Pour éviter des ruptures dans la prise en charge des parents à ce moment, la proposition de loi prévoit désormais que le délai de carence habituellement applicable pour le versement des indemnités journalières de la sécurité sociale est supprimé pour le premier arrêt survenant dans les treize semaines suivant le décès. Je m’engage à ce que le délai de carence applicable concernant le versement du complément employeur soit lui aussi supprimé dans les mêmes conditions.
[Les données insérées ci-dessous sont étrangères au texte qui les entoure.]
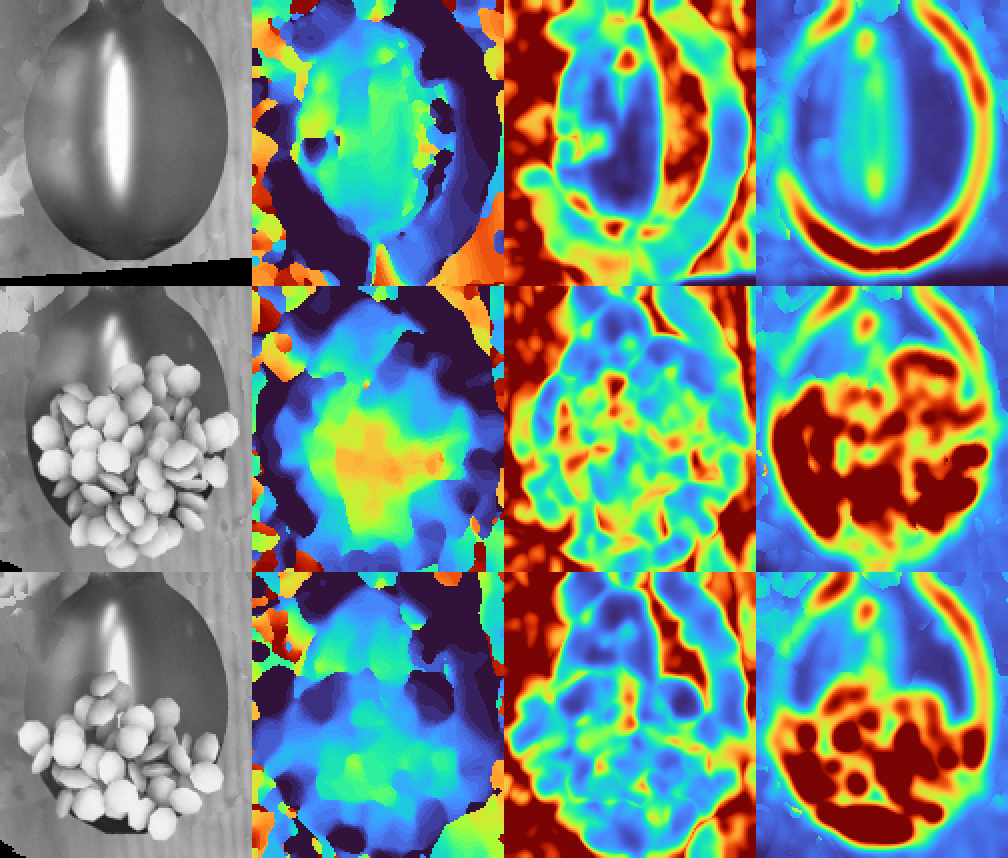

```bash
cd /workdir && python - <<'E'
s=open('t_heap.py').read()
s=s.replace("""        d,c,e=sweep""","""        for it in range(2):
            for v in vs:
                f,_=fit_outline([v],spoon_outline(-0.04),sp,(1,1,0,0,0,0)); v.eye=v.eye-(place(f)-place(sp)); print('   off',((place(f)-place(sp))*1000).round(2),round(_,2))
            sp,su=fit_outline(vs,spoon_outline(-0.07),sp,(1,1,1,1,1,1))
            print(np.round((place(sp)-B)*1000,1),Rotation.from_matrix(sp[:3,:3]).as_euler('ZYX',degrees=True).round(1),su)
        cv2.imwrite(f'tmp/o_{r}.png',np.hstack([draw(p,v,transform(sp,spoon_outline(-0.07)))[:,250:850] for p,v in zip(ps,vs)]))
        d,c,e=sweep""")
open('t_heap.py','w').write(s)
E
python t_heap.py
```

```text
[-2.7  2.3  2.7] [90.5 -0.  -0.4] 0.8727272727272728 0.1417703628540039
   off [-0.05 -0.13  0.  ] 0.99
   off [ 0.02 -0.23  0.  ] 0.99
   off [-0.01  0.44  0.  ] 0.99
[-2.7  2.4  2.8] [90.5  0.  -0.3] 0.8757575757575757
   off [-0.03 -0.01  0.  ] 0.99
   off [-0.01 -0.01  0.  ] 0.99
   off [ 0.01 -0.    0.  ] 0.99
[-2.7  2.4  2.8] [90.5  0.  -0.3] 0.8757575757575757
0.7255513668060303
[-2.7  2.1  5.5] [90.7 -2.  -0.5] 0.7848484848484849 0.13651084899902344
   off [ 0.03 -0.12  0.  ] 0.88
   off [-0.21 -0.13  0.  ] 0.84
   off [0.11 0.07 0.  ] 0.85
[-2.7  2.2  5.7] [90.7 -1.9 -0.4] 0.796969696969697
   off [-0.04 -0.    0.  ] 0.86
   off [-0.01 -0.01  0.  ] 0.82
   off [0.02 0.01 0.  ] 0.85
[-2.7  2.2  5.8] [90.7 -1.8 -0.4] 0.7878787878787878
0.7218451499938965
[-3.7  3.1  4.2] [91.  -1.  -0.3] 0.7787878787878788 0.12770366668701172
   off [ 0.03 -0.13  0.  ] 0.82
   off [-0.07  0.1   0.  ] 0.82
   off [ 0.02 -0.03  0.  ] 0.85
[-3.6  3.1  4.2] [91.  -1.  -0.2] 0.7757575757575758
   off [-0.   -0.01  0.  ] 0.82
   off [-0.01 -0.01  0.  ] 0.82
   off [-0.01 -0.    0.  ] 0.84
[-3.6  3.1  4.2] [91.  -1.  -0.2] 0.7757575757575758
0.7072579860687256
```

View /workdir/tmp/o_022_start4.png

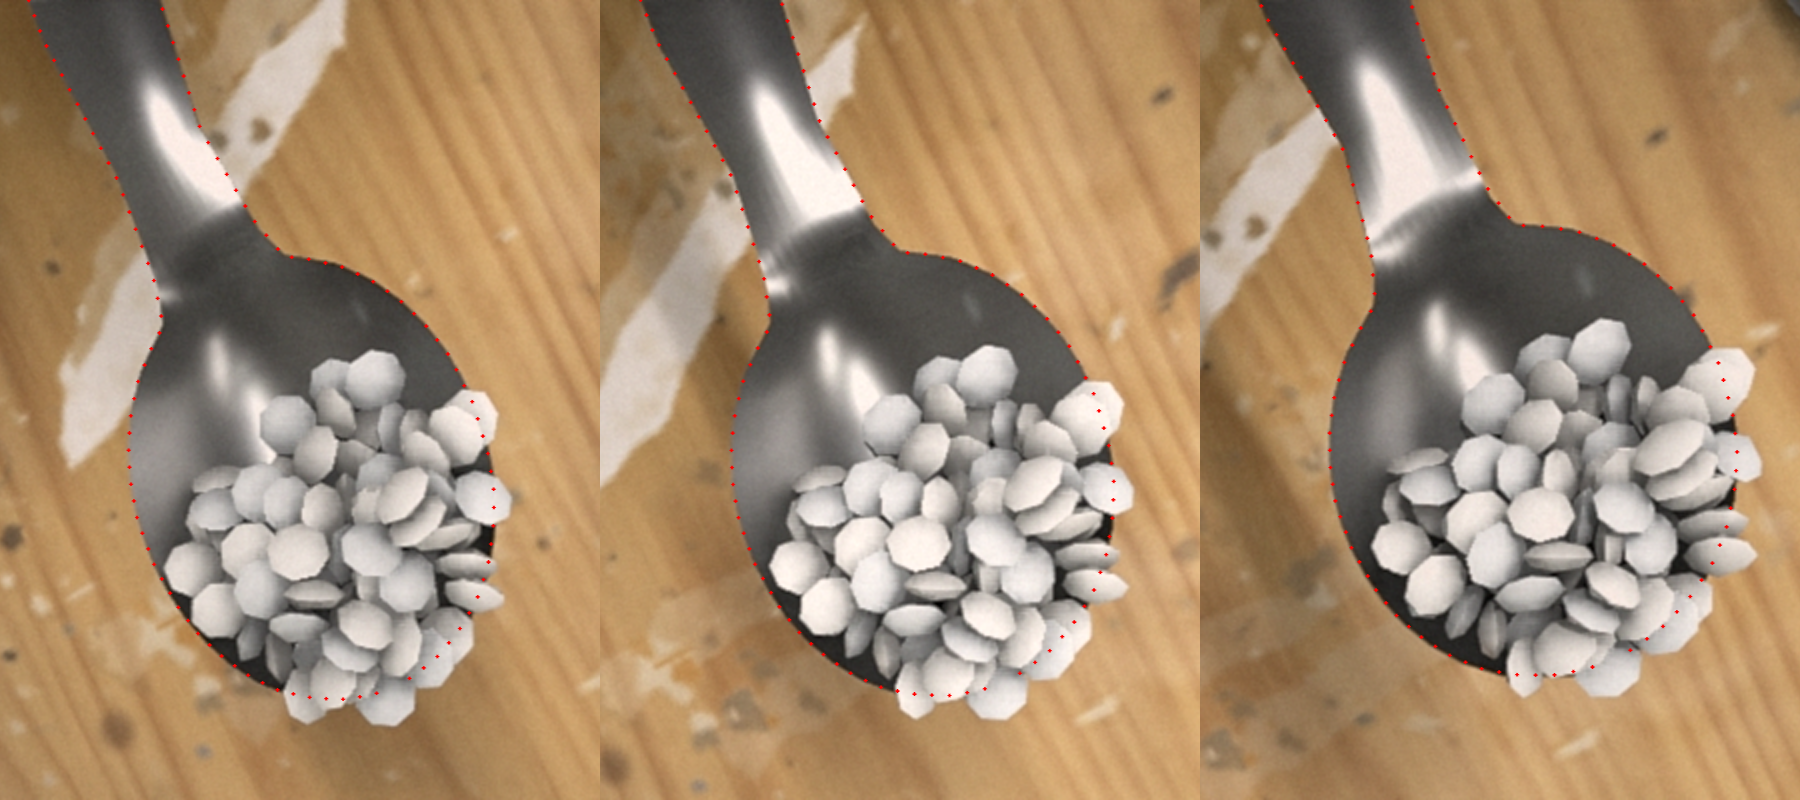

Je prendrai un décret en ce sens dès l’entrée en vigueur de la proposition de loi.

Le deuxième axe est le renforcement de la protection des salariés et l’amélioration des conditions de leur retour à l’emploi.

Je salue ainsi l’instauration, sur le modèle des dispositions protégeant les mères après un congé de maternité, d’une mesure de protection contre le licenciement pour les salariés pendant un délai de treize semaines suivant le décès de l’enfant.

De même, le maintien du mécanisme de don de jours de repos entre salariés, porté par la députée Sereine Mauborgne et voté à l’Assemblée, permettra d’ouvrir une modalité de concrétisation de l’élan de solidarité qui s’exprime entre collègues lors de ces événements tragiques.

Si les mesures de précision relevant du champ de la négociation ont été écartées de la proposition de loi, je tiens à souligner à cette tribune les attentes fortes exprimées par les associations vis-à-vis des partenaires sociaux, notamment en matière de retour à l’emploi des parents endeuillés.

La mobilisation des partenaires sociaux dans le cadre d’accords d’entreprise ou de branche, constituera un maillon complémentaire à la réponse apportée par l’État, que ce soit en matière de prolongement des aides liées à l’enfant, de création d’une allocation pour les frais d’obsèques ou du renforcement de l’accompagnement psychologique.

Je me réjouis de l’adoption, à l’unanimité de la commission, de ces mesures sans précédent, qui constitueront dès leur promulgation des droits concrets pour les familles endeuillées. Nous porterons ces nouveaux droits à l’échelle européenne.